After Indianapolis smashes homicide record, FOP president proposes law changes

The majority of the proposals looked to strengthen bail-related laws

By Sarah Nelson
The Indianapolis Star

INDIANAPOLIS — Indianapolis' police union president is calling for numerous changes to the state's criminal justice laws in the wake of the city logging its bloodiest year in history and as the Indiana General Assembly is set to reconvene next month.

Fraternal Order of Police President Rick Snyder in a news conference Wednesday presented over 10 recommendations he plans to take forth to state lawmakers. Snyder was joined by Rev. Charles Harrison of the Ten Point Coalition, a local anti-violence group.

FOP President Rick Snyder speaks during a press conference Wednesday, Dec. 1, 2021 at the Fraternal Order of Police, Lodge #86 headquarters in Indianapolis.
FOP President Rick Snyder speaks during a press conference Wednesday, Dec. 1, 2021 at the Fraternal Order of Police, Lodge #86 headquarters in Indianapolis. (The Indianapolis Star)

The majority of the proposals took aim at bail-related laws that Snyder contends too often allow violent offenders to reenter the streets.

It's a contention the organization has often repeated, and one it argues is a driving factor in Indianapolis' increasing homicide rate. The city last weekend saw its 246th homicide, surpassing last year's record.

"Trying to turn this public safety crisis around in Indy is certainly not going to be easy," Harrison said Tuesday. "It's more complex and more widespread than we have seen in the history of the city. It is very clear that what we've done over the last six years to reduce violence has not worked."

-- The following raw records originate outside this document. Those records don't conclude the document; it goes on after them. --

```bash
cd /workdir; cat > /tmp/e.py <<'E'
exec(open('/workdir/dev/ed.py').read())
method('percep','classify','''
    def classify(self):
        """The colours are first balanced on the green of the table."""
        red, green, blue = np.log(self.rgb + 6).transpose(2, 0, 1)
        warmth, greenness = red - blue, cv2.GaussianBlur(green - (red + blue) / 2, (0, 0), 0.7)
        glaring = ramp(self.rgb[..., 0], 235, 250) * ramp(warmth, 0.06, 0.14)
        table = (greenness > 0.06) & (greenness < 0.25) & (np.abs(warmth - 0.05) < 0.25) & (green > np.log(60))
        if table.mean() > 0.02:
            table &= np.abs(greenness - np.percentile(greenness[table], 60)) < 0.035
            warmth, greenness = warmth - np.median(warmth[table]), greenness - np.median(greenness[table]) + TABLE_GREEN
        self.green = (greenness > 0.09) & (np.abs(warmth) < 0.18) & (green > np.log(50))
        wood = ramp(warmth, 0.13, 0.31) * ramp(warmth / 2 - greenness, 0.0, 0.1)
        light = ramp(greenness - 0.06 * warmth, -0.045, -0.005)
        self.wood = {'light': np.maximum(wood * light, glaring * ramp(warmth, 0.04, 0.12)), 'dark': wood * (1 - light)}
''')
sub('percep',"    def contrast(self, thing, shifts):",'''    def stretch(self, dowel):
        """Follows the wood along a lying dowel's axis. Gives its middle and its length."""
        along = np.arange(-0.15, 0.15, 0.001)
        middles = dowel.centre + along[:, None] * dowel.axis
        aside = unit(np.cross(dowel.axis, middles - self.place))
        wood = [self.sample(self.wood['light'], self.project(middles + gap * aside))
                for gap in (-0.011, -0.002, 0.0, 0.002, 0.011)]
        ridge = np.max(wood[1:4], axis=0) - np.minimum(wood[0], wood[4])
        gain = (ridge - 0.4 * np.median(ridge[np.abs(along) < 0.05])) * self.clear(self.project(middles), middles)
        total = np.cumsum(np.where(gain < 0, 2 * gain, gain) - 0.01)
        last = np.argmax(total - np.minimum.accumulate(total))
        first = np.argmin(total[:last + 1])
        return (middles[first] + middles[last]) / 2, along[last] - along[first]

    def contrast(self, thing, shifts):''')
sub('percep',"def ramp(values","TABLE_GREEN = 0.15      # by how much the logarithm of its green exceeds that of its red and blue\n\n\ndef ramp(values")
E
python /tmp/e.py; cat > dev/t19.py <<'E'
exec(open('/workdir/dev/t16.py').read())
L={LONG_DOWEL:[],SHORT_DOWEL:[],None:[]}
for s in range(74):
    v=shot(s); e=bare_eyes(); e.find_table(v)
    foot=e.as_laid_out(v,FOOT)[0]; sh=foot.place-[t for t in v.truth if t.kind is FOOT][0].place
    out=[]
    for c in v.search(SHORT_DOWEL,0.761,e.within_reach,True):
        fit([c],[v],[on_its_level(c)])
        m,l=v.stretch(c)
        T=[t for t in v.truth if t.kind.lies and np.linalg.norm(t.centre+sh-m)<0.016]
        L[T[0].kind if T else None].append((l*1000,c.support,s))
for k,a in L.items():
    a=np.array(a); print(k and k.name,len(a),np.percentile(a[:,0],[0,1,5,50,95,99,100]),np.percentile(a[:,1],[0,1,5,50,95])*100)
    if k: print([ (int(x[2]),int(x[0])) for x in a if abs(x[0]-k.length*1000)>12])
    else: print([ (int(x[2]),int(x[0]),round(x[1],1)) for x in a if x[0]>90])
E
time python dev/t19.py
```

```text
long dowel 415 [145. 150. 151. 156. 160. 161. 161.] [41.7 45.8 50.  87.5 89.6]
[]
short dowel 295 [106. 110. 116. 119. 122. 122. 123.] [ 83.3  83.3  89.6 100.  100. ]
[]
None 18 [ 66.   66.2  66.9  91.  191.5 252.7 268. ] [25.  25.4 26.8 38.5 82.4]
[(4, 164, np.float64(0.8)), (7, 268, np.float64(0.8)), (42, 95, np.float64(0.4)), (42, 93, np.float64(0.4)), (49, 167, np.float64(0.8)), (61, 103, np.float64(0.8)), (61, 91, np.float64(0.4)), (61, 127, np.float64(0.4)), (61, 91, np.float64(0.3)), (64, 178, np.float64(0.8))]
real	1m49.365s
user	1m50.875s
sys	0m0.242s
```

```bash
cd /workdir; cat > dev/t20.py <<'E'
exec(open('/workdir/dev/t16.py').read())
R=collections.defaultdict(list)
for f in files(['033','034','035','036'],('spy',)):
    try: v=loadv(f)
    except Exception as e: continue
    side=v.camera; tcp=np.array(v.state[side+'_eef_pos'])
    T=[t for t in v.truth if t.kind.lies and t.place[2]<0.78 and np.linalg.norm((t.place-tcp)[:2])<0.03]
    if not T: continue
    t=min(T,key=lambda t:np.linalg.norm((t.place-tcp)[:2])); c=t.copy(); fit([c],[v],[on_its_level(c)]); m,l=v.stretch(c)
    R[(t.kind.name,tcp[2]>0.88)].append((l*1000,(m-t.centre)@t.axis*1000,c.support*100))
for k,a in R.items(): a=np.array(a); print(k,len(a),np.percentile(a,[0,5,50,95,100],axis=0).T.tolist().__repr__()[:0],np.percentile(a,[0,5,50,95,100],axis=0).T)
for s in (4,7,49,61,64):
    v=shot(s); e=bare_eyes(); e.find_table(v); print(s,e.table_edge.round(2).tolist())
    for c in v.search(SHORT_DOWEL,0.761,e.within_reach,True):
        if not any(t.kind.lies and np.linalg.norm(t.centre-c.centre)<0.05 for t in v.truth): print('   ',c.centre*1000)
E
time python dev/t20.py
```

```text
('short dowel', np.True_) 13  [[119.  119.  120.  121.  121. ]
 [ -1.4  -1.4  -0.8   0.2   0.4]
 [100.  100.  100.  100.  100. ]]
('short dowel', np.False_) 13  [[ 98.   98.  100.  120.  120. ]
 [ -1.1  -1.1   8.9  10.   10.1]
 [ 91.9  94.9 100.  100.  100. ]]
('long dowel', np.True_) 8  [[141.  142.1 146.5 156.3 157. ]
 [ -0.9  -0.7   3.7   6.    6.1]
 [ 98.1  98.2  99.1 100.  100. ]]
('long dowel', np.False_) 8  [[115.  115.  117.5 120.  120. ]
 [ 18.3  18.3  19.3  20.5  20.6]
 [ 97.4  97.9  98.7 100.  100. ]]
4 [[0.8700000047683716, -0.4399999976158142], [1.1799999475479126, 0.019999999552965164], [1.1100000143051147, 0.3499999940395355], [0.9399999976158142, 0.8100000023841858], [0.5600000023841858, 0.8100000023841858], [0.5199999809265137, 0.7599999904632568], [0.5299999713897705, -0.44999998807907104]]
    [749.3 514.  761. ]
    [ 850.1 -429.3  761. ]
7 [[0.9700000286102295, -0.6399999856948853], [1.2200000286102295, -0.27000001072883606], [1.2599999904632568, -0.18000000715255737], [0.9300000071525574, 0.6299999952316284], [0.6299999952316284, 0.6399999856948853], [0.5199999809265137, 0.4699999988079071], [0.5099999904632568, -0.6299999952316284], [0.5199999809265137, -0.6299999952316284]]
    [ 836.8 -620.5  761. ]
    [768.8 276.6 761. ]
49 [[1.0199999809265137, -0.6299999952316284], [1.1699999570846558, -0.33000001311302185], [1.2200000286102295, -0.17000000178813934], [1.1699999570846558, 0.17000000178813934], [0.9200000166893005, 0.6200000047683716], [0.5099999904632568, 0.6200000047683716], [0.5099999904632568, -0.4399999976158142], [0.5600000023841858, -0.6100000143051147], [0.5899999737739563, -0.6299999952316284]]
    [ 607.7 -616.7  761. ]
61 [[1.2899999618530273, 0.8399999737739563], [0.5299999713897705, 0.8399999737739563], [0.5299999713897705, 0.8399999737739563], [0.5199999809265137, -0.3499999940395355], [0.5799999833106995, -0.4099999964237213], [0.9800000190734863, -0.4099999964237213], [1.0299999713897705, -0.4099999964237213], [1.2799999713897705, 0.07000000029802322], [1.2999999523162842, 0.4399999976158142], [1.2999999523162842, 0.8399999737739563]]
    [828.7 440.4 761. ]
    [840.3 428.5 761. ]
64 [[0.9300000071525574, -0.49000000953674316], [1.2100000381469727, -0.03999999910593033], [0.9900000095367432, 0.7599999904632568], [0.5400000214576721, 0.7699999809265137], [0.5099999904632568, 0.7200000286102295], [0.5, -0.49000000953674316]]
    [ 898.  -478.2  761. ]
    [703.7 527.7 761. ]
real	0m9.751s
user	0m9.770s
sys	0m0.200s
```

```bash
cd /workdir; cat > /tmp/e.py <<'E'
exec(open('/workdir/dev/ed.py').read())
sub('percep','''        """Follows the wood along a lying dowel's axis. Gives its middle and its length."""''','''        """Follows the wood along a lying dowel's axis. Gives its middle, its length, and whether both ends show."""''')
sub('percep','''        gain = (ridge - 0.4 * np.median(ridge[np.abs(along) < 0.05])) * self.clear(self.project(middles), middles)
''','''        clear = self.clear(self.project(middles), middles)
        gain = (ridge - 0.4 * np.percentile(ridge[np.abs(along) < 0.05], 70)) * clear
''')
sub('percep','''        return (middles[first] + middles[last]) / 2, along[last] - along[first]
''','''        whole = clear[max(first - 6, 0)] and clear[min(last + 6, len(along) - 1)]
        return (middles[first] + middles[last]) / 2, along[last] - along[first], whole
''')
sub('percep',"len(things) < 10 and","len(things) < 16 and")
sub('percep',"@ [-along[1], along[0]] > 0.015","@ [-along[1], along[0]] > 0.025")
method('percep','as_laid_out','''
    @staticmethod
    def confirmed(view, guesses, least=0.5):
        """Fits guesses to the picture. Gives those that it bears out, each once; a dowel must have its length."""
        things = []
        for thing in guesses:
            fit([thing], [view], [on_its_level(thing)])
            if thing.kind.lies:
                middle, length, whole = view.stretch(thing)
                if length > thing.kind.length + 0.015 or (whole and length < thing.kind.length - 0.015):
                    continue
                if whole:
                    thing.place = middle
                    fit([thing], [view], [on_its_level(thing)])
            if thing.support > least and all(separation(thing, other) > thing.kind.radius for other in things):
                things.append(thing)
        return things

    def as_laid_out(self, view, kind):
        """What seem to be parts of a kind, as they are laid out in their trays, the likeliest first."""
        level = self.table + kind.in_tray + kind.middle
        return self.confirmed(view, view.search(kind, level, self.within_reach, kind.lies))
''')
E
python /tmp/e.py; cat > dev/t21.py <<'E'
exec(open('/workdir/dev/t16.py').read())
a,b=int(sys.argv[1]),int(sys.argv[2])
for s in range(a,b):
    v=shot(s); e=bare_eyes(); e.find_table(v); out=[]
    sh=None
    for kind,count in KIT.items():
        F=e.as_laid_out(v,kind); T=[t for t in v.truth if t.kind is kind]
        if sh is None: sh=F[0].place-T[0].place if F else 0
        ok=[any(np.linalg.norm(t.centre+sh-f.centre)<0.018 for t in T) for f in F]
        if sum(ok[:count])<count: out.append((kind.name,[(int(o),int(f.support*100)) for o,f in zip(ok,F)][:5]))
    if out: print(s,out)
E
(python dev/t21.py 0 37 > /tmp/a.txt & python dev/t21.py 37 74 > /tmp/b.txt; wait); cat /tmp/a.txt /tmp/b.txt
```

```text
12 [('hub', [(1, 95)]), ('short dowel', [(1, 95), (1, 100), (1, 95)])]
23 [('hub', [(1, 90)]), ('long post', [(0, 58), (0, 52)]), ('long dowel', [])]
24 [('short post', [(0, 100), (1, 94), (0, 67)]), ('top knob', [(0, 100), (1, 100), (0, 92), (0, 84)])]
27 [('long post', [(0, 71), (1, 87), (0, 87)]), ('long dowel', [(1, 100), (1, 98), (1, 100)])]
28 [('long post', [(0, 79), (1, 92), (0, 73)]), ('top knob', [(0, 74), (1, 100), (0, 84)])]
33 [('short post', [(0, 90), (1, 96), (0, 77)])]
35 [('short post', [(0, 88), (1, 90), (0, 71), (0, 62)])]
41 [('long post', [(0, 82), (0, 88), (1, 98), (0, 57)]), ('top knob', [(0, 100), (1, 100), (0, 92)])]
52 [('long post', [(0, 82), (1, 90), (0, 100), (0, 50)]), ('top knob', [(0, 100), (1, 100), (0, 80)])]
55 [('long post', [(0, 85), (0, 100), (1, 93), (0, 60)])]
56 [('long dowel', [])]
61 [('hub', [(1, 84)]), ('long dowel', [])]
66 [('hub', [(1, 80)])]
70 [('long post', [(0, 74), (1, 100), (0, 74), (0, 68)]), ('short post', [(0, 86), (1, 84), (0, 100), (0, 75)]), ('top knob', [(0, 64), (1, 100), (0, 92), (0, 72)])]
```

Among the union's proposed changes: Judges reviewing probable cause affidavits before determining bond, preventing automatic bond for repeat offenders and reclassifying level 6 charges as violent felonies - which would prevent bail being automatically set to $500 cash in Marion County.

The union is also advocating for tighter regulations surrounding nonprofit bail organizations, including reexamining how public money is funneled to them or prohibiting charitable groups from providing bail for felony charges.

Snyder pointed to the case of a woman fatally stabbed 51 times this summer allegedly by her boyfriend, who was released pretrial for another stabbing accusation after a judge significantly reduced his bond, which was then paid for by a bail nonprofit.

Snyder described his proposed changes as common-sense fixes that would dramatically reduce the city's homicides, non-fatal shootings and stabbings.

Data from the Indianapolis Metropolitan Police Department show the city endured 551 non-fatal shootings involving 614 victims last year. The city has eclipsed that mark already this year, with 596 non-fatal shootings as of Nov. 12, with 674 victims.

Indianapolis Metropolitan Police Department top leaders have said they consider non-fatal shootings a better indication of how a city is faring with violent crime.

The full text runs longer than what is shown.